What to do about a family obsessed with weight
Advice columnist Carolyn Hax gives tips to a reader tired of being the only member of the family not fixated on thinness.
DEAR CAROLYN: Each and every member of my immediate family views thinness as the absolute key measure of success in life. Some are bulimic, some anorexic, but all have eating disorders.
I’m in my mid-50s, athletic, and of average weight according to medical guidelines. My weight has fluctuated about 15 pounds through the years. I visit as frequently as I can from a several-state distance.
The first thing, and I stress, the VERY first thing, said to me upon arrival is: “You look like you’ve lost weight.” Or, if I’m up 15, nothing is said but diet tips will be given throughout the visit.
My parents are elderly, and it’s too late to change that pattern now. My sister, though, is an unwanted, talking scale. Many years ago, while I was getting rid of post-baby fat, she grabbed my niece and my daughter and went into a circle dance, chanting, “We’re the skinnies! We’re the skinnies!” ’Round and around they went. I hated her for it, and I hated me for being “fat.”
Recently, in the middle of a conversation about what to do about ailing parents, she chimes in, out of the blue, with, “You’re doing so well with your weight! I’m so proud of you. We’ve all been talking about it.” She’s ruthless.
I was thinking, “$+^&! you.” But just said nothing. I never want to hear a word from her again on the topic. What to say to stop it, once and for all?
— Family Obsessed With Weight
DEAR FAMILY OBSESSED WITH WEIGHT: My (imagined) hat’s off to you for still visiting often. My car might have forgotten how to get there after years of cruel, humanity-negating myopia like this.
Assuming you keep up the visits, I offer three words: “I don’t recall.”
“I don’t recall asking your opinion of my weight.”
“I don’t recall asking for help with my diet.”
“I don’t recall seeking your approval.”
“I don’t recall any part of our parents’ care that involves my weight.”
“I don’t recall any mention of weight in discussions of morality or values.”
“I don’t recall ever agreeing that weight is a measure of a person’s character.”
“I don’t recall when discussing weight was ever helpful to me.”
“I don’t recall ever judging your worth based on your appearance.”
And, “Your sick values aren’t welcome around my daughter.”
Each and every time, speak with minimal emotion, and follow each and every time by disengaging — changing the subject, leaving the room, getting up to “stretch my legs,” maybe with a two-handed slap to the belly — or a decision to stay gone for good.

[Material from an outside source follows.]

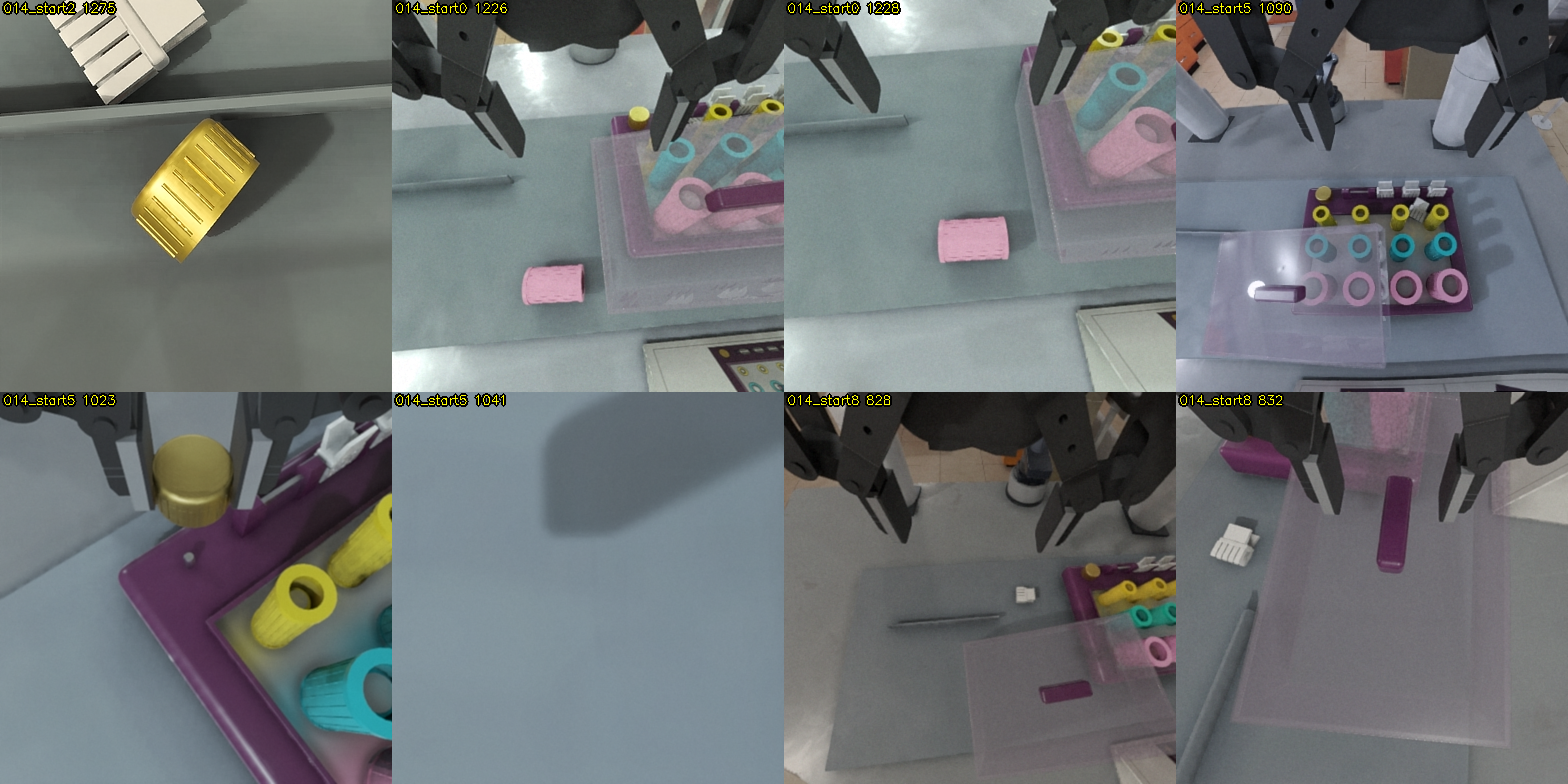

I actually pity your sister and parents for how many of their life chips they’ve put on this meaningless square. With resolve and some practice (in therapy, if the “I hated me” still applies), you too can react to their comments more with pity than outrage. I expect that will help.
DEAR CAROLYN: When a woman asks what I think of her new tattoo, how do I respond? Look without looking? Especially when I’m “being a pervert” for looking at her chest. Even if that’s where it is.
DEAR CONFUSED: It’s just bait, which is generally best not taken (because it gets you involved with baiters). When in doubt: “I think there’s no answer that doesn’t get me in trouble.”